A team of researchers has come up with a safe, economical, and eco-friendly way to produce sulfonyl fluorides. By mixing thiols and disulfides with SHC5 and potassium fluoride, they have created a green synthesis method that generates non-toxic by-products. This innovative approach streamlines the manufacturing of sulfonyl fluorides, making it ideal for both chemical and industrial uses, in line with Sustainable Development Goals.

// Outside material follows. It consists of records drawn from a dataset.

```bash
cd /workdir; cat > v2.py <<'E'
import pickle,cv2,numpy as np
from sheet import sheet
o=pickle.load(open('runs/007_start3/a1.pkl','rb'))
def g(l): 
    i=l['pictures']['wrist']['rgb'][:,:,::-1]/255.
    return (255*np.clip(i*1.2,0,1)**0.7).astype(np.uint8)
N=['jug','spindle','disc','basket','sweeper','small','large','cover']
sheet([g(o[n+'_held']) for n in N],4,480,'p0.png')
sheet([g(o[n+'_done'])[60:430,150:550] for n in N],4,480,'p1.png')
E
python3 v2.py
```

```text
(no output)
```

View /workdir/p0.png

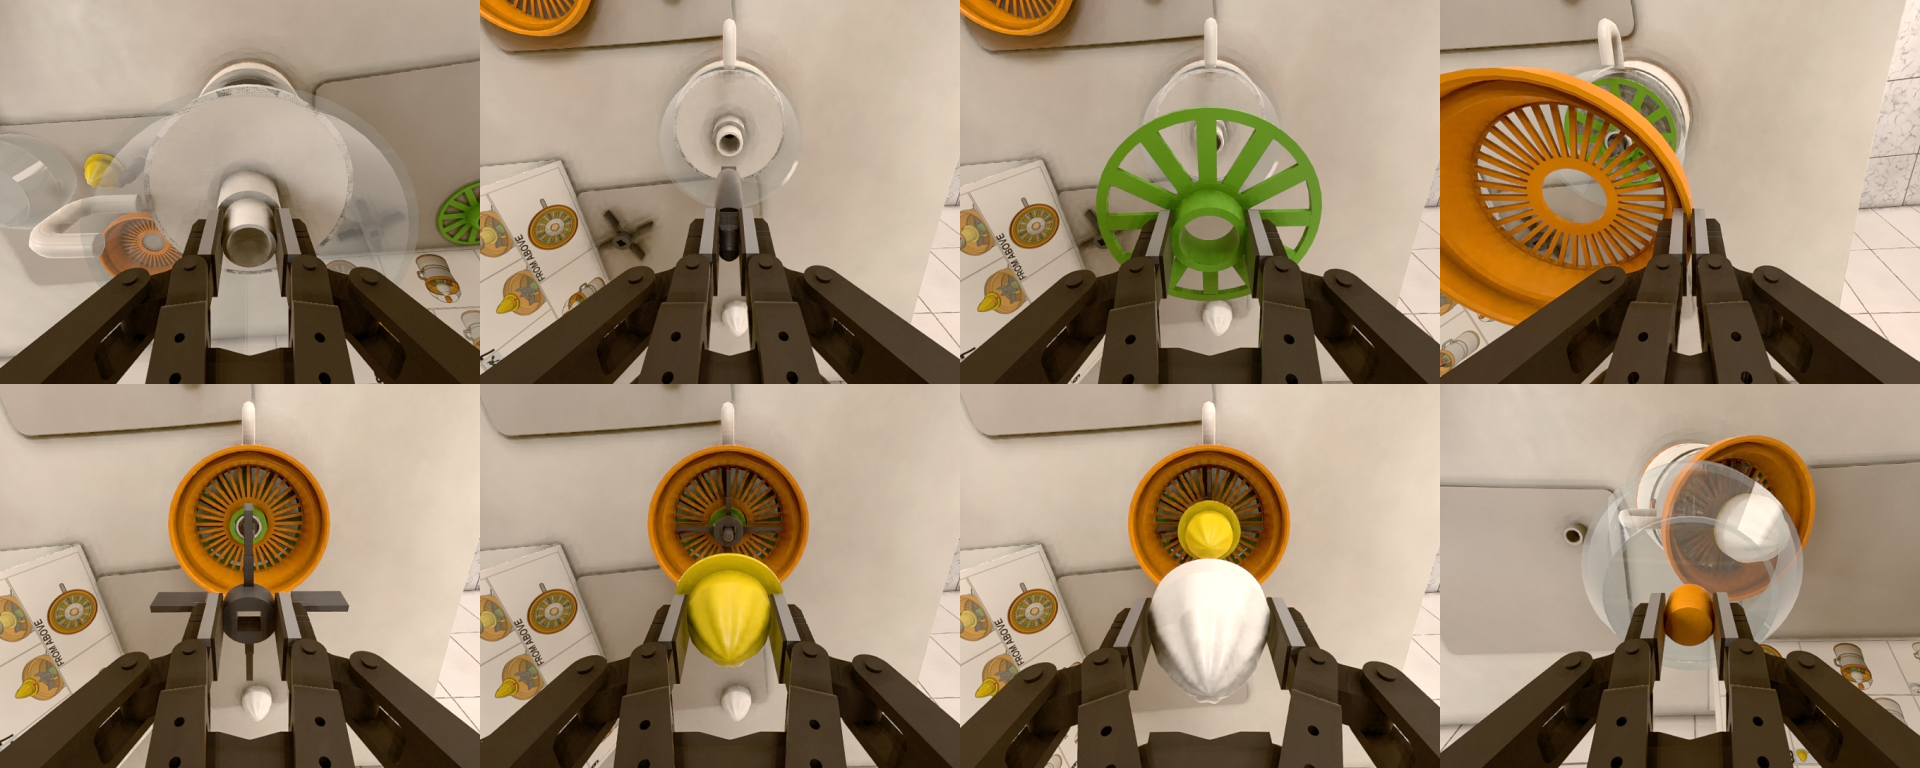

For the first time globally, thiols and disulfides have been transformed into sulfonyl fluorides using SHC5® and potassium fluoride (KF), enhancing the efficiency of “click chemistry” while minimizing its environmental footprint. This sustainable process produces only harmless by-products, sodium chloride and potassium chloride, positioning it to be the favored technique in the synthesis arena for chemical and industrial applications.
“Click chemistry” is celebrated for its exceptional selectivity, high yields, and rapid molecular connections. Since its introduction, it has proven its versatility across multiple disciplines, including synthetic chemistry, materials science, chemical biology, and drug development, thus gaining widespread acclaim.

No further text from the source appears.